Будущее неосуществимо по той же причине, по которой не осуществилось в своё время прошлое, — в то самое время, когда это прошлое было ещё будущим. Под неосуществимостью я понимаю изменение человеческой природы и сущностных условий бытия. Причём, такое изменение, которое значило бы «улучшение», — иначе зачем бы пришла кому-нибудь в голову идея изменять существующее?

Будущее неосуществимо, ибо неисправимо прошлое — пусть даже человек, в отличие от «соперничающего» с ним Бога, и «умеет» постоянно перекраивать прошлое, оставляя Сопернику будущее. Кто-то (из людей) признался, что ненавидит прошлое: оно угрожает его будущему. Он был прав несмотря на то, что каждому поколению свойственно не просто «принижать» прошлое, рассматривать его всего лишь как подготовку к сиюминутному, но и подгонять прошлое к своему представлению о том каким же именно продолжение должно быть. Не я, дескать, принадлежу прошлому, а оно мне.

Никакого продолжения, тем не менее, никакой преемственности в природе нету. Нету и в истории. Тем более, что нету и истории. История — это фикция ума. Впрочем, если бы она и была столь же реальной, как природа, то и в этом случае следовало бы объявить, что ни в чём никакой преемственности нету. И никакого сущностного изменения. Всё в общем и целом повторяется.

Изменяется у людей иное — идея, идеал, идеология. Но это изменение изменяет лишь стиль существования. Костюмы Версачче — воплощение иной идеи и идеологии, иного идеала, чем идеи, идеология и идеалы той поры, когда фирмы по продаже недвижимости торговали исключительно пещерами. С самим Версачче, однако, произошла история до-смерти знакомая обитателям тех пещер: его из живого сделали мёртвым. Вот почему прав сатирик, который рассчитанное звучать гордо «Esse Homo!» назвал доносом. Страдая детской болезнью привнесения в мир смысла и порядка, человек не смог, однако, укротить в себе животную сущность, ибо стихия развития мира не подчинена никакой умозрительной воле. Человек не смог этого сделать, пусть и добился кое-каких успехов в укрощении стихии не-человеческой.

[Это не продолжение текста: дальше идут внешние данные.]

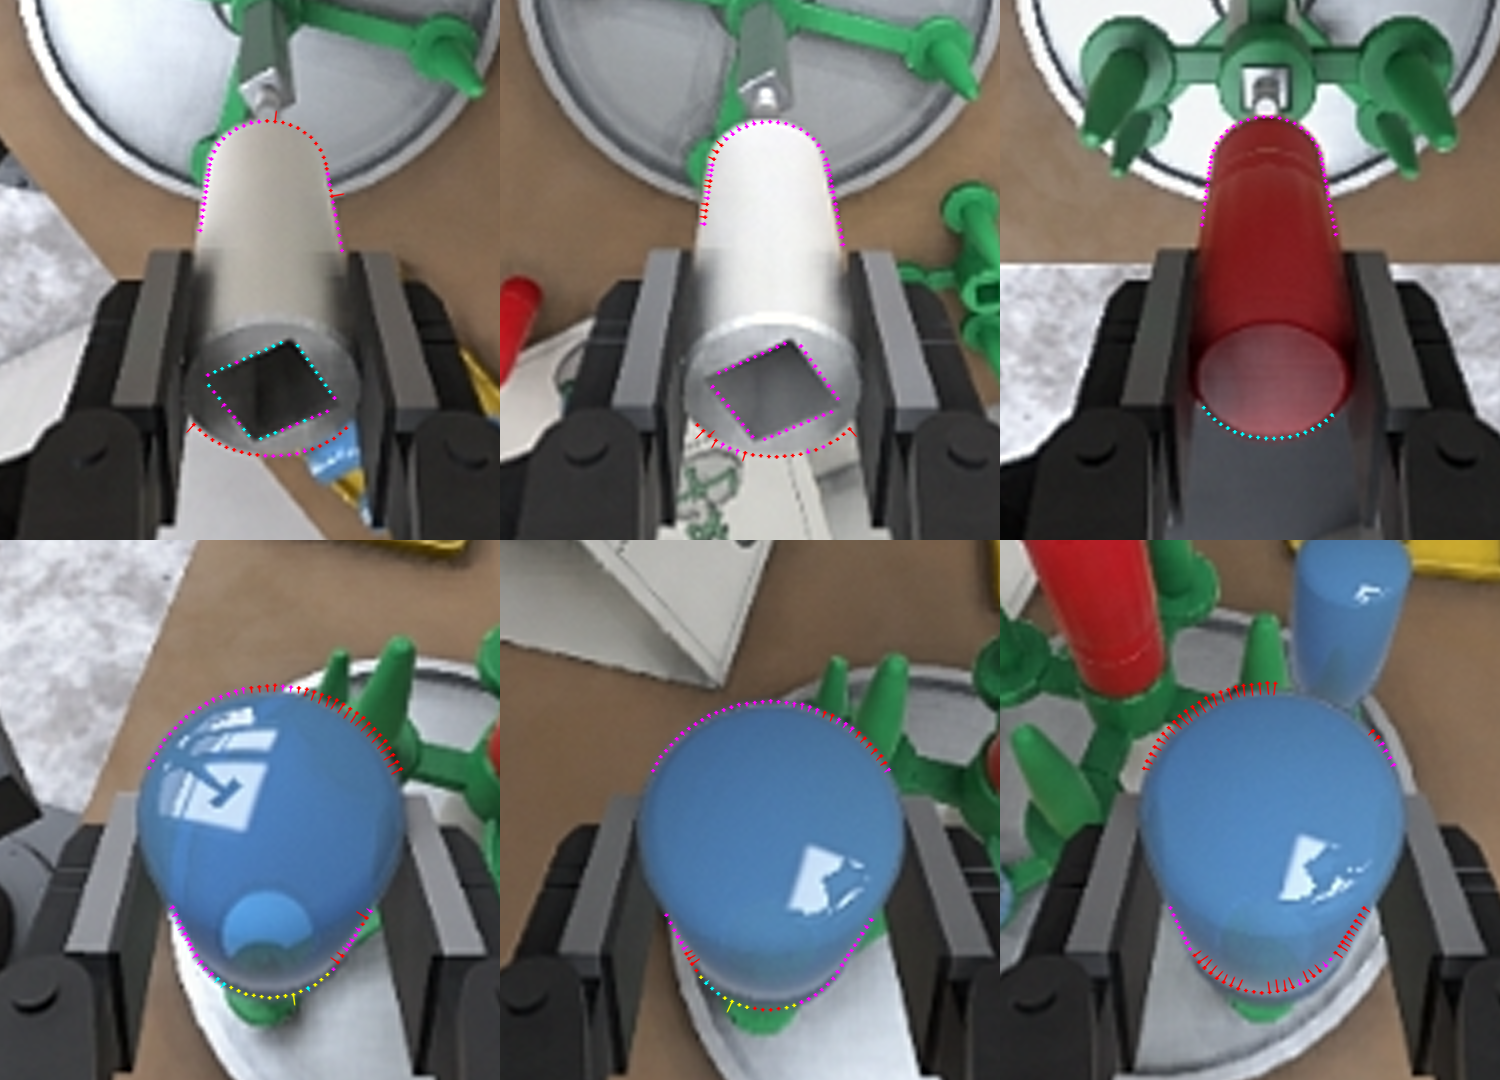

Существует мнение, будто смысл истории как «формы знания» заключается в её способности порождать вопросы. И будто динамика этих вопросов и есть, собственно, исторический процесс. И будто в зависимости от вопросов меняется и история, которая поэтому так же загадочна, как — ненаступившее. Между тем подобно тому, как все проблемы человека сводятся, в конечном счёте, к неразрешимому конфликту между переживанием им своего бытия и знанием о его обречённости, «динамика» порождаемых историей вопросов есть лишь иллюзия динамики, ибо какими бы ни были вопросы, сводятся они к столь же неразрешимому конфликту между (в любой последовательности) «нынешним», «прошлым» и «будущим».

Тем не менее этому конфликту суждено, видимо, восприниматься каждым поколением в качестве современного, то есть порождённого историей, — и происходит это по той же неустранимой причине, по какой каждый человек — осознанно или нет — заново решает неразрешимую задачу бытия.

Любопытно также и то, что каждое поколение «открывает» веские причины, в силу которых вечные вопросы обретают наконец «беспрецедентно злободневный» смысл, хотя на поверку любые доводы в пользу идеи о «категорической отличительности» любой эпохи отличаются друг от друга не больше, чем книга Ауффенберга, которую поэт Гейне не читал, отличалась от книги Арленкура, которуюон тоже не читал из предположения, что они напоминают друг друга.